Chapter 2 presents traditional grammarians' view concerning verbal and nominal clauses, including subject-before-finite-verb clauses in particular. They analyze the initial subject as the subject of the entire sentence and the following verb (the predicate) as a verbal clause.
Chapter 3 explains that in narrative statements, the subject is usually more described than emphasized (rarely, more emphasized than described), though both description and emphasis are always present. Subject-before-finite-verb clauses may begin, transition/resume, or end a narrative, or they may give general descriptive statements.
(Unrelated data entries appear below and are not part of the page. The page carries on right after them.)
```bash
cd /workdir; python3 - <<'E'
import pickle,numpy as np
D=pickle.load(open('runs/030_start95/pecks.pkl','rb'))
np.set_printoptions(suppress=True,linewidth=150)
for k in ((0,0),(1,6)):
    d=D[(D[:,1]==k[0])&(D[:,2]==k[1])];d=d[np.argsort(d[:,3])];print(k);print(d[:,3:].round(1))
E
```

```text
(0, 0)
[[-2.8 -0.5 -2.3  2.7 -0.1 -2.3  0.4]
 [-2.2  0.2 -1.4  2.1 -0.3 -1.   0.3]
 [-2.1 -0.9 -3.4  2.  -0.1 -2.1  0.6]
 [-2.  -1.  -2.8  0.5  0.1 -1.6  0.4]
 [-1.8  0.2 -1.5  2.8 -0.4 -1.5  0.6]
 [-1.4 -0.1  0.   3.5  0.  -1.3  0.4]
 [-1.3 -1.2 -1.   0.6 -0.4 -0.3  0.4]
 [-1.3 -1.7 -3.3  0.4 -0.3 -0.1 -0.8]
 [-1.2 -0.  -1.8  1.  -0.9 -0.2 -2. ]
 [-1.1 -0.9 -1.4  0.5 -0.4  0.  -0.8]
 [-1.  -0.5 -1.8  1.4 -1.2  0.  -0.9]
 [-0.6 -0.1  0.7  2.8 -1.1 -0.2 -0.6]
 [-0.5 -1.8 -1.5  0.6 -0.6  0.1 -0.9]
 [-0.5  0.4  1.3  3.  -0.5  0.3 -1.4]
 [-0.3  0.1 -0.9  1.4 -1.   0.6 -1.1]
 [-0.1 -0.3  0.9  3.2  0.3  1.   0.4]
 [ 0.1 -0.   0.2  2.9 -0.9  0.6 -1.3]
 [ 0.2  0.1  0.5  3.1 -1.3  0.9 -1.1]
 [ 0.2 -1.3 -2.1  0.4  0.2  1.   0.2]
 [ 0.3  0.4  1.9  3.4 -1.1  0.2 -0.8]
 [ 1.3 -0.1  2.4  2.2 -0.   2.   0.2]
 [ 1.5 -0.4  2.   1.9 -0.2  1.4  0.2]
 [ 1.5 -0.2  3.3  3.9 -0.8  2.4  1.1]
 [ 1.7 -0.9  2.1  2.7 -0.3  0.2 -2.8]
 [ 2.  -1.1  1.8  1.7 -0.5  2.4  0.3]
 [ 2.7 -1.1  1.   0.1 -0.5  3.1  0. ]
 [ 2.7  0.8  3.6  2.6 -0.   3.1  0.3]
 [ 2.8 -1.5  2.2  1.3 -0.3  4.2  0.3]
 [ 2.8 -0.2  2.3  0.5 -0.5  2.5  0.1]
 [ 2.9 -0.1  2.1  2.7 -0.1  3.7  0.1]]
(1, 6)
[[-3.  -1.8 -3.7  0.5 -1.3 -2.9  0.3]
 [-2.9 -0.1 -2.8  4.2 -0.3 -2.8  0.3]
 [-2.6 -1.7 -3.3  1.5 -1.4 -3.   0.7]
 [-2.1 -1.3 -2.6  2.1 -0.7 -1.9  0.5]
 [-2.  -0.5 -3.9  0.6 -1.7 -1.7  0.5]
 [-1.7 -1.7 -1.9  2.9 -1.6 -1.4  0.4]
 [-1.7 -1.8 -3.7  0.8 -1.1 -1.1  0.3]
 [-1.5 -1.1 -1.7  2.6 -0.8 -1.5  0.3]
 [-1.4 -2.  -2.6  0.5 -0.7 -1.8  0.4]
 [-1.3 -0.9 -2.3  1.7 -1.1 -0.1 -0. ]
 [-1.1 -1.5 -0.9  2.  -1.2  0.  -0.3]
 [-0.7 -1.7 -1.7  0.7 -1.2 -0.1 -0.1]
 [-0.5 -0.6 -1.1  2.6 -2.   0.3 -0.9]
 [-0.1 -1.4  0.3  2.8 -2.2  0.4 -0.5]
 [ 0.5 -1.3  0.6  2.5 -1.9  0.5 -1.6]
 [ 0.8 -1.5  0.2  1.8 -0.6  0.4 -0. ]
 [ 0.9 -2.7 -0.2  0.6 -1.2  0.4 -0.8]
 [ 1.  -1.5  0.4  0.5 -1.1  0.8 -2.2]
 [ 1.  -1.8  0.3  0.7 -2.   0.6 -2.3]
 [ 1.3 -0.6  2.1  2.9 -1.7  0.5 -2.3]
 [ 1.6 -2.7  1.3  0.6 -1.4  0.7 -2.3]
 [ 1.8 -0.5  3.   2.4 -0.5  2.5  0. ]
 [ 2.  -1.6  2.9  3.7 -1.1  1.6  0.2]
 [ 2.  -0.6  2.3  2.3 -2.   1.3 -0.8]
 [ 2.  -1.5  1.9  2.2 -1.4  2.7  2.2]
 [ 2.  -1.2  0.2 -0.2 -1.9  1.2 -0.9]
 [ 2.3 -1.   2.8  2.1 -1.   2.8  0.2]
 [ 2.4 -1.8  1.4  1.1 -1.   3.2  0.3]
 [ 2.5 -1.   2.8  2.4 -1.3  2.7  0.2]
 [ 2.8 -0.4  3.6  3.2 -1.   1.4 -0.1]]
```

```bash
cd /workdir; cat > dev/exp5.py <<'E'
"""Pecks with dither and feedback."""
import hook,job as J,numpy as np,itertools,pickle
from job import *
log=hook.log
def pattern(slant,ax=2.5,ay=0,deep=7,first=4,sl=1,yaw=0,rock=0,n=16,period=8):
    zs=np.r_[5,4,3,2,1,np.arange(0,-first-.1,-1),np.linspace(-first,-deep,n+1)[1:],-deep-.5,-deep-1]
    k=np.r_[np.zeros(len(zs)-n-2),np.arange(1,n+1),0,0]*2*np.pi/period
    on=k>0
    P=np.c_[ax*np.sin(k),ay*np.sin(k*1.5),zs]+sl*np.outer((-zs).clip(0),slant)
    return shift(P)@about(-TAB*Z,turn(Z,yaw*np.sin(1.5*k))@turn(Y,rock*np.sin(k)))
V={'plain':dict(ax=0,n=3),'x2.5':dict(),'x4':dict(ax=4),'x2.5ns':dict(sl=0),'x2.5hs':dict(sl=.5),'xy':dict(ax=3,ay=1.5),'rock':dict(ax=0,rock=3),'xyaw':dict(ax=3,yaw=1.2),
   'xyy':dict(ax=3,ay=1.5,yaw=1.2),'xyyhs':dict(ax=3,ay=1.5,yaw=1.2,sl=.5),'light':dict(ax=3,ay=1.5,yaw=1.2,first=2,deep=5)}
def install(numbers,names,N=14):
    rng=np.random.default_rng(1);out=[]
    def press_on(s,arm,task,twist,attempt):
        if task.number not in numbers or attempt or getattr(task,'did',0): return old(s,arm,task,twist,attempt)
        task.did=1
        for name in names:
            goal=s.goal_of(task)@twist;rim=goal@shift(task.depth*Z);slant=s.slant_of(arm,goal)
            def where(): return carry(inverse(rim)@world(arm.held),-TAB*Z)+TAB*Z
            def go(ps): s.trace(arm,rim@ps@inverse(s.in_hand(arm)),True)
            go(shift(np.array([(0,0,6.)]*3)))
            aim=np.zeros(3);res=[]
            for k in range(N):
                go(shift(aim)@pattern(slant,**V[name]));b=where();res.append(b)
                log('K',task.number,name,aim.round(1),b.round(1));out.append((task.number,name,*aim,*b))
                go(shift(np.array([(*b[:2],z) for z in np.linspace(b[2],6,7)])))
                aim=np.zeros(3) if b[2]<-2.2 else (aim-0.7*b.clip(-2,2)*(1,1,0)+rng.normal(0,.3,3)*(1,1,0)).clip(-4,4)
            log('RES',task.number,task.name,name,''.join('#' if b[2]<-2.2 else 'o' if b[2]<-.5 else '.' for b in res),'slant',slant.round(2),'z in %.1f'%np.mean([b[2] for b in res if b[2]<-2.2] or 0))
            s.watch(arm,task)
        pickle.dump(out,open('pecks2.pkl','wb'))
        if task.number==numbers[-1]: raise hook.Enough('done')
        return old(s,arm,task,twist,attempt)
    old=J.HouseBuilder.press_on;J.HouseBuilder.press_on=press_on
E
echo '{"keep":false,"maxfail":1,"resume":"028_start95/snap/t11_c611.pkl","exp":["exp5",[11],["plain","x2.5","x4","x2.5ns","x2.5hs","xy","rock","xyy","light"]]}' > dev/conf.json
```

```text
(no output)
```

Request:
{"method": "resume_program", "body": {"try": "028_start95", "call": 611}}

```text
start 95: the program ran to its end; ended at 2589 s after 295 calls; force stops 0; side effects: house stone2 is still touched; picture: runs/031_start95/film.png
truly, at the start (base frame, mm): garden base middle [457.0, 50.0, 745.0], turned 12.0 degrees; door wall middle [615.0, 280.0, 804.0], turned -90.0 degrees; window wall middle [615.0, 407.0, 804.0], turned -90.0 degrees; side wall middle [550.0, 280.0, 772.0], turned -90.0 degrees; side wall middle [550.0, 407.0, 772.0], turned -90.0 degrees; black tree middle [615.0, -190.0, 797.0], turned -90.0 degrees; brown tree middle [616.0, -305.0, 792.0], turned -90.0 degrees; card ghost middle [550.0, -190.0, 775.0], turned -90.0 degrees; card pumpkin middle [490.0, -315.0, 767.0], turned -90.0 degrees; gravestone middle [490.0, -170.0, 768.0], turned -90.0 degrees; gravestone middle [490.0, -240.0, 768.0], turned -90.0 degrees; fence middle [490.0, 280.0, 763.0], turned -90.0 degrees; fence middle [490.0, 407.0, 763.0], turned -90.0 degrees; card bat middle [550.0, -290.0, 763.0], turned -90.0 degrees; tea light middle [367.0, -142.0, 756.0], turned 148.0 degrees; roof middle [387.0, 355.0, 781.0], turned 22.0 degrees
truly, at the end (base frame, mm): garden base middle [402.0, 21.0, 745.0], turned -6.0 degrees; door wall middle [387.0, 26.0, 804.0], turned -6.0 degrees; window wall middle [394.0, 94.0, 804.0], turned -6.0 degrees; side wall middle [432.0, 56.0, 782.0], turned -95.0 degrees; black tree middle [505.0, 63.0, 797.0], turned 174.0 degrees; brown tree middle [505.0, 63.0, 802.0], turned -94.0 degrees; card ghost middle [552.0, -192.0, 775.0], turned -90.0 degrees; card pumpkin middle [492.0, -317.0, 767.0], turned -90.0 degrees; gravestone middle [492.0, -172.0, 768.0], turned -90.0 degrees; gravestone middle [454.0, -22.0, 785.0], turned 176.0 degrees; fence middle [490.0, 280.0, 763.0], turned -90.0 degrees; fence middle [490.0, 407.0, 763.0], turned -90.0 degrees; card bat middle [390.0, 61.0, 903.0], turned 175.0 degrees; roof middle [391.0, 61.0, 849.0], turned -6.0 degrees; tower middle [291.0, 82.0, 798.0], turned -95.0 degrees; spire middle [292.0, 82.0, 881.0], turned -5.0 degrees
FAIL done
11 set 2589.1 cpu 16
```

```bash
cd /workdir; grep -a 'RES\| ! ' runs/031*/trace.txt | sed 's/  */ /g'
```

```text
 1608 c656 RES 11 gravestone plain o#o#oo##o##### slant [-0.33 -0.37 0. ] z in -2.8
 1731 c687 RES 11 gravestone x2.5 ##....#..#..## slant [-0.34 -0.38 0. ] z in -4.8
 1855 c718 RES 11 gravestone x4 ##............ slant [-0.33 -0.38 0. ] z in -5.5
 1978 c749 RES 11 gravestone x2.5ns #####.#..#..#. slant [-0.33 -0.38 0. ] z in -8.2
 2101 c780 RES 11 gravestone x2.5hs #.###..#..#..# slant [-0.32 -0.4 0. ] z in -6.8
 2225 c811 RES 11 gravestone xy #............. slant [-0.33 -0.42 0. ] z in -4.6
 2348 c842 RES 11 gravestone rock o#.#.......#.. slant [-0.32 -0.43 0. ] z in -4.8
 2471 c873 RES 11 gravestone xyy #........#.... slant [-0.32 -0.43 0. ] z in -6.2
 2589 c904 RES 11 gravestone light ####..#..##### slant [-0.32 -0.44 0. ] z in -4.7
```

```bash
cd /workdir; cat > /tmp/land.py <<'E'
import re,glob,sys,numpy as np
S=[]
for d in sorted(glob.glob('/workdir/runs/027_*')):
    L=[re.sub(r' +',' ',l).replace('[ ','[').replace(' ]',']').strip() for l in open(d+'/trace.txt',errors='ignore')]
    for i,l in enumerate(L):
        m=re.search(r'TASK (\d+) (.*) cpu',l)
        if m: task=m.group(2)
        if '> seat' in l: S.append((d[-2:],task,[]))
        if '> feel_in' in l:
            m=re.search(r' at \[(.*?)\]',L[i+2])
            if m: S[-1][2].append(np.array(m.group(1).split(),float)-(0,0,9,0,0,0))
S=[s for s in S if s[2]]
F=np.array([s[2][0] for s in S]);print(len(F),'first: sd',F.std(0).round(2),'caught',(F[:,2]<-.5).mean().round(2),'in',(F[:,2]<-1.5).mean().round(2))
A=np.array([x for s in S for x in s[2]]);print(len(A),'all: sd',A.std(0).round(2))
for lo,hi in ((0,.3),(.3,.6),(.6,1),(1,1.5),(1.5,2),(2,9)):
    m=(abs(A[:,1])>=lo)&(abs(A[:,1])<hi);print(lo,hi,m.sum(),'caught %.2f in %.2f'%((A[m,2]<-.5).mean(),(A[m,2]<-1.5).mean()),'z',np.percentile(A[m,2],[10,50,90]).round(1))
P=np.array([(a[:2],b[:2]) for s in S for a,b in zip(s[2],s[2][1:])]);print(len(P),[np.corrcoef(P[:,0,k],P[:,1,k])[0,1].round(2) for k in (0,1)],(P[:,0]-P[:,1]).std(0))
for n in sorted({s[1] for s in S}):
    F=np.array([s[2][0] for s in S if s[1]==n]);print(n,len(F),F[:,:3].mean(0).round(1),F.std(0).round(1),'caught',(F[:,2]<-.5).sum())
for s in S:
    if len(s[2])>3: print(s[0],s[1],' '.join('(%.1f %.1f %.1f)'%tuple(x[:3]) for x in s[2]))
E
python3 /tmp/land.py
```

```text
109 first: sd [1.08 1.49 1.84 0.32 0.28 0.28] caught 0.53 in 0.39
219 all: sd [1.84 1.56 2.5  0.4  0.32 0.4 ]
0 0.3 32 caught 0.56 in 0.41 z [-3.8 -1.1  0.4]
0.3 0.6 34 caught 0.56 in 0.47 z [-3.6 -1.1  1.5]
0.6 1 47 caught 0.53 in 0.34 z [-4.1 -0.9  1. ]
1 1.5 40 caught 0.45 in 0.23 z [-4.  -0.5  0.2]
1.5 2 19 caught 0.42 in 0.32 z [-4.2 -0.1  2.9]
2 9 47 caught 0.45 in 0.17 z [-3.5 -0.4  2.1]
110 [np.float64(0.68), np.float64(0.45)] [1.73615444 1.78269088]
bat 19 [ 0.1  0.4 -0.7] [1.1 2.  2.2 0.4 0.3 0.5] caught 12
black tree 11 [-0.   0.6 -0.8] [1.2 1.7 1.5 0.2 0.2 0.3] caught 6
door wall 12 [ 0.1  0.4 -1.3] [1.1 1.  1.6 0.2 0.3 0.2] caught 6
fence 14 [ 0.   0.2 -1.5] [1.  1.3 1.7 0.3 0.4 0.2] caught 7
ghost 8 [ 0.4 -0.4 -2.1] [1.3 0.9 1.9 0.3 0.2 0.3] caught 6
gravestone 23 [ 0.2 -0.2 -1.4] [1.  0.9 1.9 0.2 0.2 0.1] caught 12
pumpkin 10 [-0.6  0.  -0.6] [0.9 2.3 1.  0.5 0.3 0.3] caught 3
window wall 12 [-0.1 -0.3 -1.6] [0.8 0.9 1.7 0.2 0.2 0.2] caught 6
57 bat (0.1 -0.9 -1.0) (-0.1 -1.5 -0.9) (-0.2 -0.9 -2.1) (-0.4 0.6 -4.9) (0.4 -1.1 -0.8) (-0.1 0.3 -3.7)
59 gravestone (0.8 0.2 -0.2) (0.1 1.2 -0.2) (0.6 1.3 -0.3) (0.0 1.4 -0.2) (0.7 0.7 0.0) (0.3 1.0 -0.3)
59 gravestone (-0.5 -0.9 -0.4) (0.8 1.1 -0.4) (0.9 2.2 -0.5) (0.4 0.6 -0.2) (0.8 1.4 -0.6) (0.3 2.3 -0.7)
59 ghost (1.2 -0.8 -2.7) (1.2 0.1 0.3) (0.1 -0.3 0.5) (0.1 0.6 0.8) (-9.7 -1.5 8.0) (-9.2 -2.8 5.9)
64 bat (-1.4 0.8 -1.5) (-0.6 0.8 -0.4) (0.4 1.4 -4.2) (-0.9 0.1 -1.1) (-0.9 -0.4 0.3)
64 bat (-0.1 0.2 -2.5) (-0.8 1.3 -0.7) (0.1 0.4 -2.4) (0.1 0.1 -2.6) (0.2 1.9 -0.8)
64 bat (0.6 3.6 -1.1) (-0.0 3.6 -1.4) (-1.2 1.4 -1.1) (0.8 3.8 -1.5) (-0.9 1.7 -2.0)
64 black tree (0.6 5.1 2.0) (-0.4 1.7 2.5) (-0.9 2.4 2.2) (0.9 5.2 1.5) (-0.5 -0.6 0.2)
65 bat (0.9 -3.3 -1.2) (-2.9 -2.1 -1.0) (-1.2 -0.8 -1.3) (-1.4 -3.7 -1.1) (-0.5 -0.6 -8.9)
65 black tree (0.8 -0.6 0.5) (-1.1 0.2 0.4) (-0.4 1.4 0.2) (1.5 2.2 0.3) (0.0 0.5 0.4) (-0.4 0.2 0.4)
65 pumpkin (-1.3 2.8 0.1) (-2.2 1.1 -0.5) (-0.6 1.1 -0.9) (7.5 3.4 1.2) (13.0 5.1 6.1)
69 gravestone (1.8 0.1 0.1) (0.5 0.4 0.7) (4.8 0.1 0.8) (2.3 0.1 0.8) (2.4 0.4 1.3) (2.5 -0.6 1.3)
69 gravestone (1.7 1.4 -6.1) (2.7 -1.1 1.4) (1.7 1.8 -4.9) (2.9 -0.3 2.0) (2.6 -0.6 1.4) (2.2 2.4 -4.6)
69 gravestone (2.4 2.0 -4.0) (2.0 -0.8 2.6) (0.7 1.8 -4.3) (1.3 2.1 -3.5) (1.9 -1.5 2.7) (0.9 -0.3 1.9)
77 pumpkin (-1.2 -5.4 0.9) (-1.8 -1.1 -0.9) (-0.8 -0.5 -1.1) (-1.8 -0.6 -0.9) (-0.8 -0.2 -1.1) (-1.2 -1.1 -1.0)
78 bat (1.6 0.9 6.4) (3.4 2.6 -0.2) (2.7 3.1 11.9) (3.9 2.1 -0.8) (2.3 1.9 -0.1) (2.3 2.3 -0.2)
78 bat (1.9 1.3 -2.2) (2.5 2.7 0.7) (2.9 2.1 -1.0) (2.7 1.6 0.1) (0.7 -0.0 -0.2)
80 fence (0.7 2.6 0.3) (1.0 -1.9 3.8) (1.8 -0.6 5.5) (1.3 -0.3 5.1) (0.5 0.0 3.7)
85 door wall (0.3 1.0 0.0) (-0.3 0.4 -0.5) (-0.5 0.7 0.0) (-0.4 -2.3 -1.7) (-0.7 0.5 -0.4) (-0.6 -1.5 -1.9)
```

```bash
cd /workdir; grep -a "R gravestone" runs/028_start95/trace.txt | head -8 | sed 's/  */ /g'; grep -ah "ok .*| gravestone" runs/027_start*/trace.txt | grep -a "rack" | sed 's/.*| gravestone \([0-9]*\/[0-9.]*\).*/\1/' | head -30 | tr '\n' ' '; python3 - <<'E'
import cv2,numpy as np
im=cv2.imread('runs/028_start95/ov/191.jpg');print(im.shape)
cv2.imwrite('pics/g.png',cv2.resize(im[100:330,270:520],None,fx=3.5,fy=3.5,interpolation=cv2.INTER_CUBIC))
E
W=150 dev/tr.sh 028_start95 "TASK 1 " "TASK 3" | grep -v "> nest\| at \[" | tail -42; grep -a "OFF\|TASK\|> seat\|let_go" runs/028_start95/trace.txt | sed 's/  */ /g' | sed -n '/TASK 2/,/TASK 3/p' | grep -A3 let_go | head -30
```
Emphasis appears stronger than description in some contrastive constructions, emphasis and description are more or less equal in other contrastive constructions, emphasis appears stronger than description with addition of certain particles and/or independent pronouns, after certain introductory formulas, with multiple subjects with modification, and when they continue a narrative.
Chapter 4 offers the examination of subject-before-finite-verb clauses in non-narrative statements. The discussion in this chapter follows the same structure as Chapter Three. In non-narrative statements, the subject is usually emphasized (very rarely, more described than emphasized), though again both description and emphasis are always present. Description is stronger when the speaker narrates.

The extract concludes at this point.